Dua belas anggota Tim SIWAKZ AL-SOFWA dengan dua mobil berangkat dari base camp di Ketapang menuju Lhok Nga pukul 06.30 WIB. Tim kembali menyusuri jalan kabupaten yang sunyi antara Banda Aceh dan Meulaboh. Sepanjang jalan yang tampak hanyalah puing-puing rumah tanpa penghuni dan belasan mayat di tepi jalan yang belum sempat dibawa oleh truk pengangkut mayat pada hari sebelumnya.
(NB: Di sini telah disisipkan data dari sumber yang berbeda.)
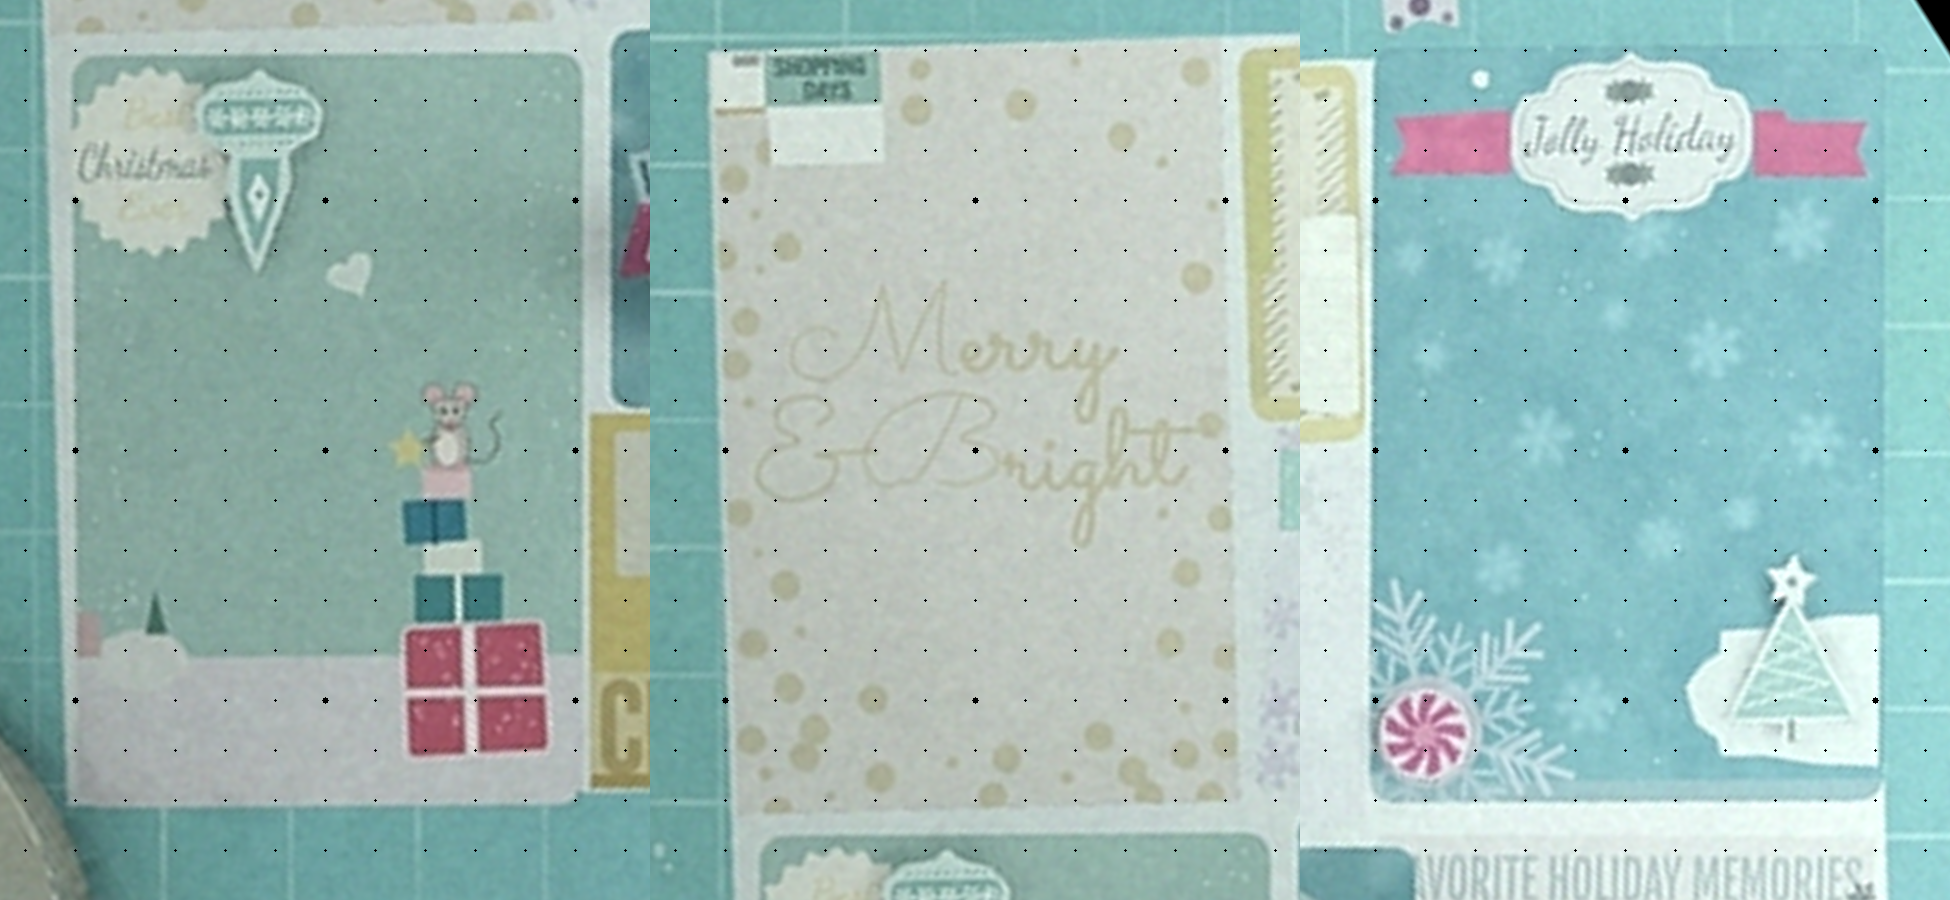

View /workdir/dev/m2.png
Kurang lebih 30 menit kemudian, Tim tiba di Lhok Nga tepat di lokasi jembatan putus. Lokasi ini terletak di depan Polres Lhok Nga dan kompleks militer TNI-AD serta berjarak hanya sekitar 200 meter dari pantai. Kami segera menurunkan bantuan pangan dan menyeberangkannya dengan rakit. Satu mayat perempuan yang telah memutih akibat air laut tiba-tiba muncul di hadapan kami. Mengingat kami tidak membawa perlengkapan untuk evakuasi, mayat tersebut kami dorong ke tepi sungai sehingga tim evakuasi mayat yang tiba pada siang hari dapat mengambilnya dengan mudah.

Sesampai di seberang sungai, truk TNI yang kami harapkan berada di sana ternyata tak kunjung tiba, padahal kami membawa barang bantuan:60 karung kecil beras, 1 karton sarden dan 2 karton saus dan beberapa kardus kotak air mineral. TNI memang menyediakan truk angkutan logistik di sini untuk di bawa ke dermaga pabrik PT Semen Andalas Indonesia (SAI) yang berjarak sekitar 2,5 km dari posisi kami. Untuk pengamanan lalu-lintas bantuan, mereka juga menempatkan 12 personil TNI yang telah berada di sana sejak sehari setelah tsunami terjadi.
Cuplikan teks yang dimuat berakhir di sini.